The bank has focused on interoperability and regulated connectivity rather than branding a proprietary digital asset. Instead of competing with existing issuers, Barclays aims to support the plumbing that allows banks, fintech firms, and digital asset platforms to settle value efficiently. The decision comes as market forecasts project stablecoin volumes reaching into the trillions, pushing traditional institutions to adapt their infrastructure.

By targeting backend systems, Barclays positions itself as an enabler of digital settlement. This approach allows the bank to engage with emerging digital money markets while managing regulatory exposure more conservatively.

Infrastructure Over Issuance: A Strategic Shift

Ubyx develops a clearing model designed to connect stablecoin issuers with participating financial institutions. That framework aims to streamline redemption, settlement, and cross-platform transfers. Barclays’ involvement supports interoperability between regulated entities and blockchain-based assets

The bank’s strategy reflects lessons from earlier digital asset cycles. Separate to proprietary token launches that could introduce compliance complexity and reputational risk. Infrastructure investments, by contrast, focus on enabling rails that other institutions can use.

Stablecoin growth projections influence these decisions. Analysts estimate that dollar-pegged assets could expand significantly as payment firms, exchanges, and enterprises integrate programmable money. Instead of issuing its own instrument, Barclays appears to target the transaction layer where value moves.

Additionally, Tony McLaughlin, CEO of Ubyx said:

“Our mission is to build a common globalised acceptance network for regulated digital money including tokenised deposits and regulated stablecoins. Bank participation is vital to provide par value redemption through regulated channels. We are entering a world in which every regulated firm offers digital wallets in addition to traditional bank accounts.”

The Race to Modernize Settlement

Financial institutions face mounting pressure to upgrade clearing systems built decades ago. Cross-border transfers remain slow and costly. Meanwhile, blockchain-based systems offer near-instant settlement and improved transparency.

Barclays’ move signals recognition that digital deposits and tokenized cash will play a larger role in future payment networks. By investing in settlement connectivity, the bank prepares for a world where regulated digital money interacts seamlessly with traditional finance.

This approach also aligns with regulatory expectations.

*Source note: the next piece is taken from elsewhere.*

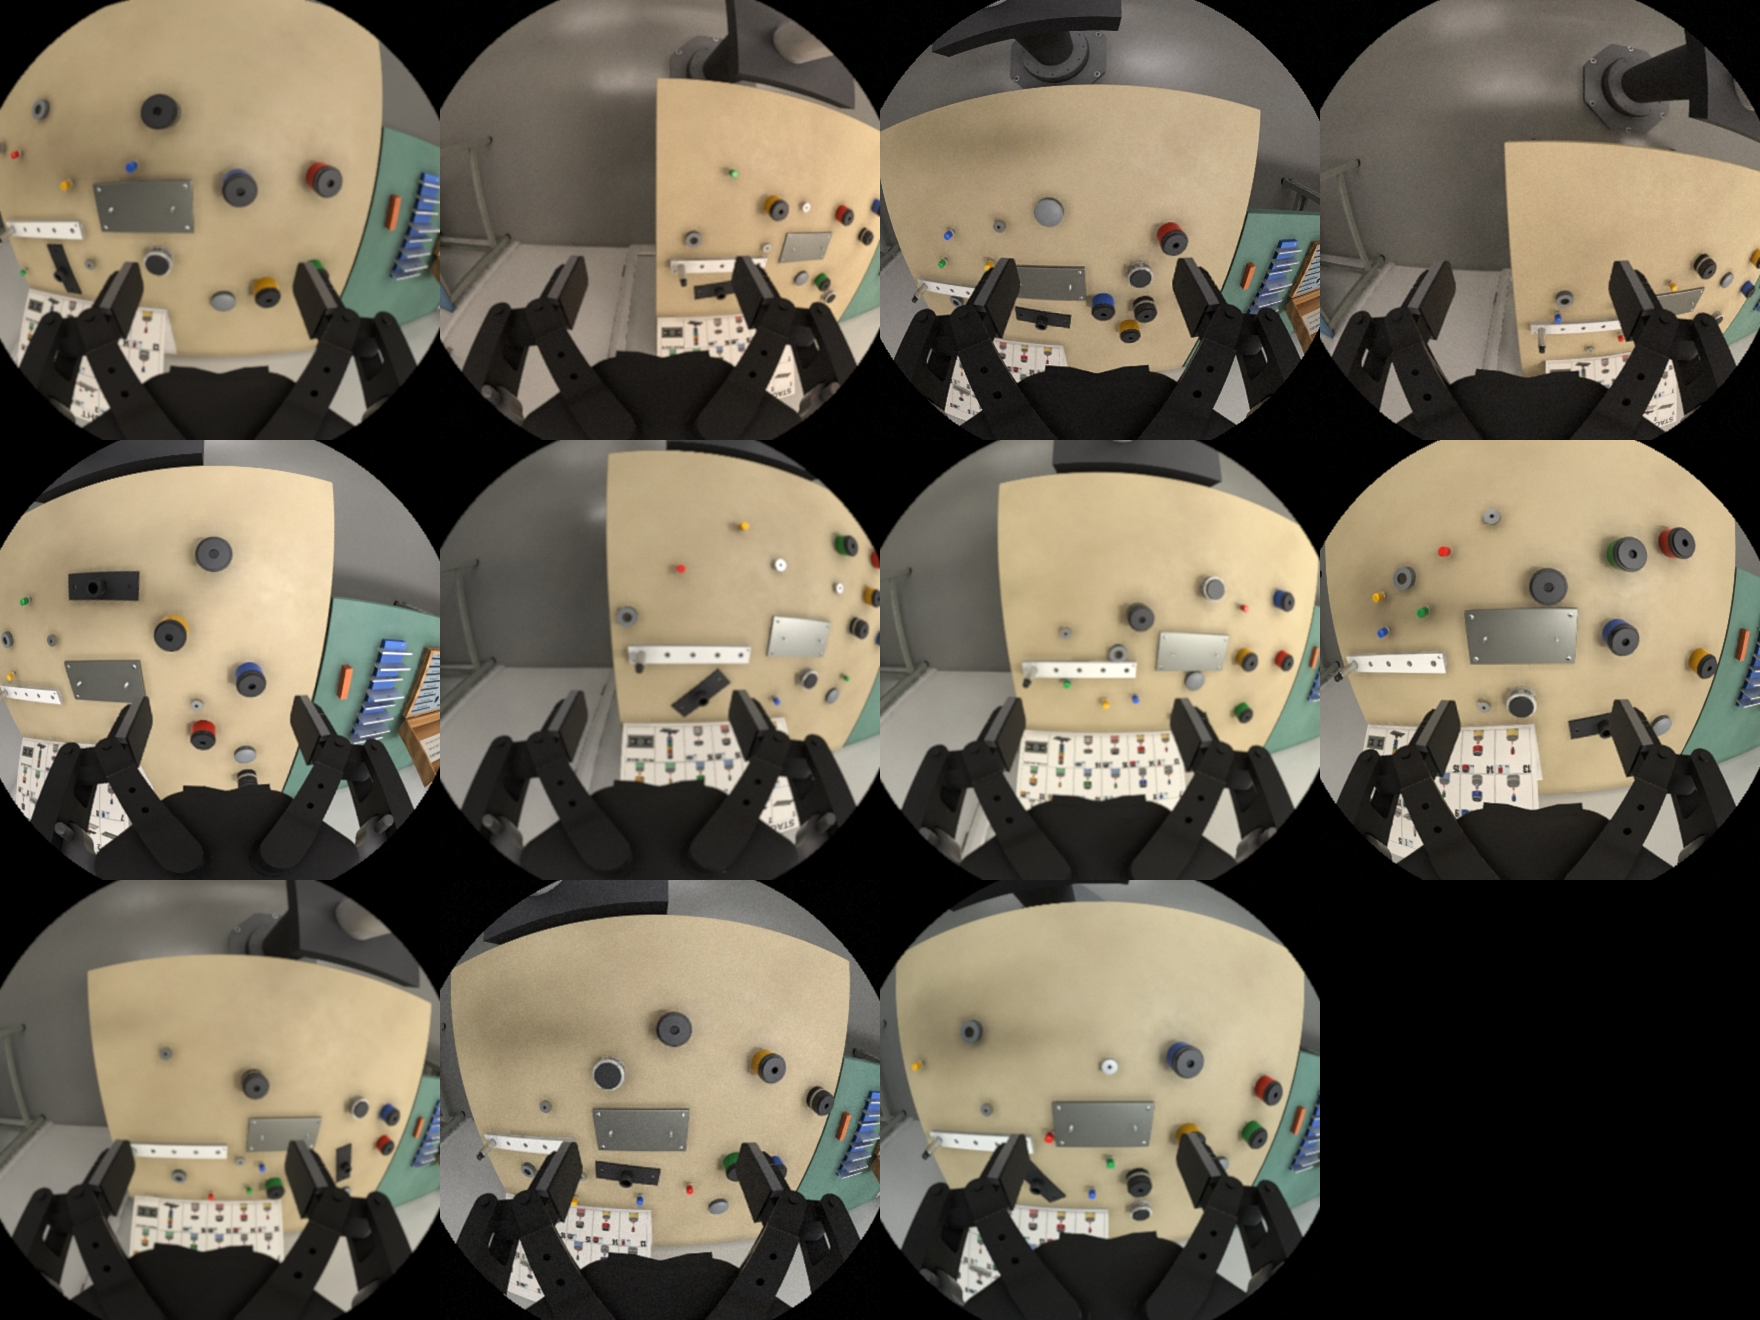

Supervisors have emphasized oversight, reserve transparency, and operational resilience in stablecoin markets. Additionally, Infrastructure-focused participation allows Barclays to support innovation while staying within structured compliance boundaries.

As stablecoin adoption accelerates, banks must choose their entry points carefully. Barclays has selected infrastructure as its gateway into blockchain settlement. That choice may prove decisive if digital money expands into mainstream payment activity over the coming years.